Ich kann hier keine allgemein-gültigen Antworten geben, aber was für mich wichtig ist, ist dass wir als Bürger und  Bürgerinnen in allen Situationen in denen wir Gewalt beobachten, einzugreifen und zweitens im Alltag auf die verschiedenen Formen von Gewalt aufmerksam zu machen. Ich mache ein Beispiel, das fast jedem von uns bekannt sein dürfte: Eine Person im Rollstuhl wartet und der Busfahrer fährt vorbei. Wäre er nicht im Rollstuhl, würde man halten, aber der Busfahrer tut es nicht, aus welchem Grund auch immer. Was macht man in so einer Situation? Man macht aufmerksam. Ich habe das auch mehrmals gemeldet, mit Zeit, Ort und Namen des Busfahrers. Natürlich braucht es auch dafür ein bisschen Zivilcourage zu sagen: „Sie geben mir Ihren Namen, weil ich das jetzt melde.“
 
Wo kann man Meldung erstatten?
 
Was Mobilität betrifft am besten beim Arbeitgeber der Person, beim Anbieter der Dienstleistung. Natürlich kann man auch beim Monitoringausschuss oder der Antidiskrimnirungsstelle, die bei der Volksanwaltschaft angesiedelt ist, Meldung erstatten. Ich denke wir müssen das viel mehr ansprechen und auf Missstände aufmerksam machen. Wir müssen einschreiten und sagen: „Nein, nicht so.“
 

 
Der Hashtag unter dem die Kampagne läuft ist #aufaugenhöhe. Welches sind die Folgen dieser Gewalterfahrung für Betroffene?
 
Dieser Hashtag ist nach einem Brainstorming in der Arbeitsgruppe der Selbstvertreter:innen hervor gegangen. Es geht darum, dass gesagt wird: „Oftmals entscheiden Andere für uns und es gibt einen Machtmissbrauch von oben herab.“ Wenn Sie mich das also fragen, dann ist die Frage: Was macht Machtmissbrauch und Gewalt mit Mitmenschen generell? Da ist die gesamte Bandbreite, was Gewalt grundsätzlich bei Menschen auslöst. Es kann emotionales Unwohlsein auslösen, ein Gefühl der Minderwertigkeit und des Nicht-Akzeptiert-Werdens. Wir wissen von vielen Menschen mit Behinderung, dass sie sich auch zurückziehen. Angst, Panik und das Gefühl nicht dazuzugehören ist für die Betroffenen ganz, ganz schwierig.
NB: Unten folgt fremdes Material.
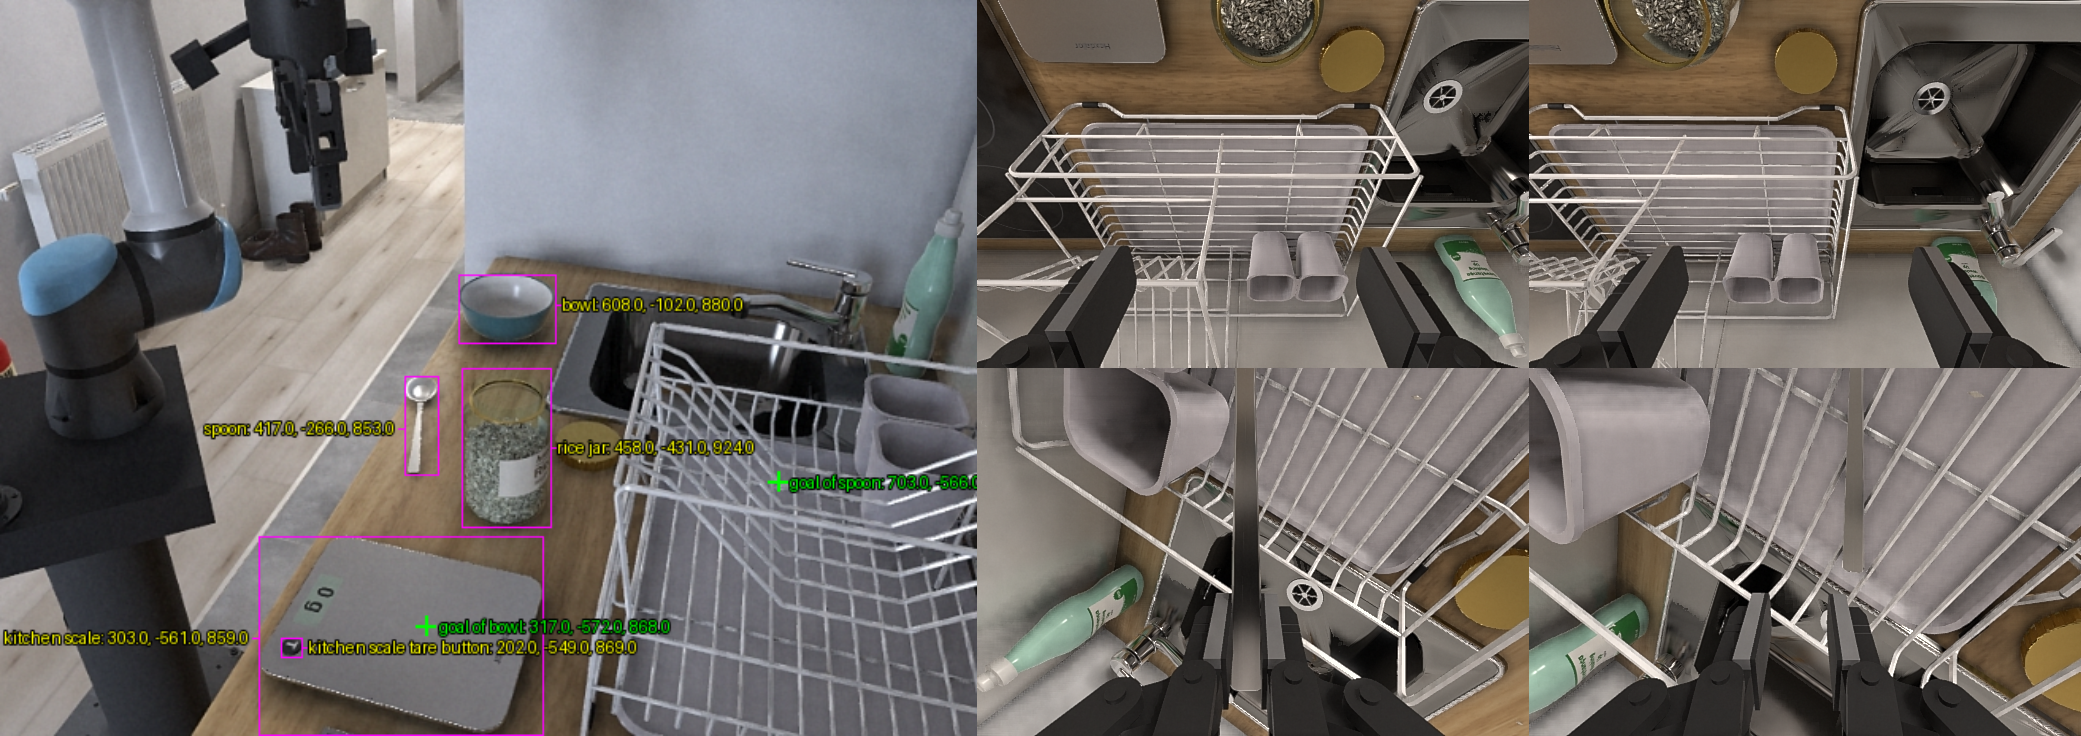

Es kann aber auch Wut auslösen, wie auch den Antrieb etwas dagegen zu tun.
 
Das selbstständige Wohnen, damit zusammenhängend Arbeit von der man leben kann und das dritte ist das wichtige Thema der inkludierten Freizeitaktivität.
 
Die „ Hauptaufgabe des Monitoringausschusses ist es, die Umsetzung der UN-Konvention in Südtirol zu fördern und zu überwachen“. Bei welchen der 50 Punkte der Konvention - neben der Freiheit von Gewalt - gibt es noch Baustellen?
 
Es gibt keine klare Antwort, die richtige Antwort wäre wohl auf alle, aber das ist sicherlich unzufrieden-stellend. Wir haben gesehen, es sind jene Themen bei uns Jahresthemen, bei denen es darum geht, ein selbstständiges und inkludiertes Leben zu führen. Da nenne ich einige Punkte, zu denen wir eine Ist-Analyse mit klaren Forderungen gemacht haben: Das selbstständige Wohnen, damit zusammenhängend Arbeit von der man leben kann und das dritte ist das wichtige Thema der inkludierten Freizeitaktivität. Das letzte Jahresthema das wir hatten, war das der psychosozialen Unterstützung. Menschen mit Behinderung in Südtirol wünschen sich eben auch Unterstützung zu erhalten, wenn sie diese brauchen.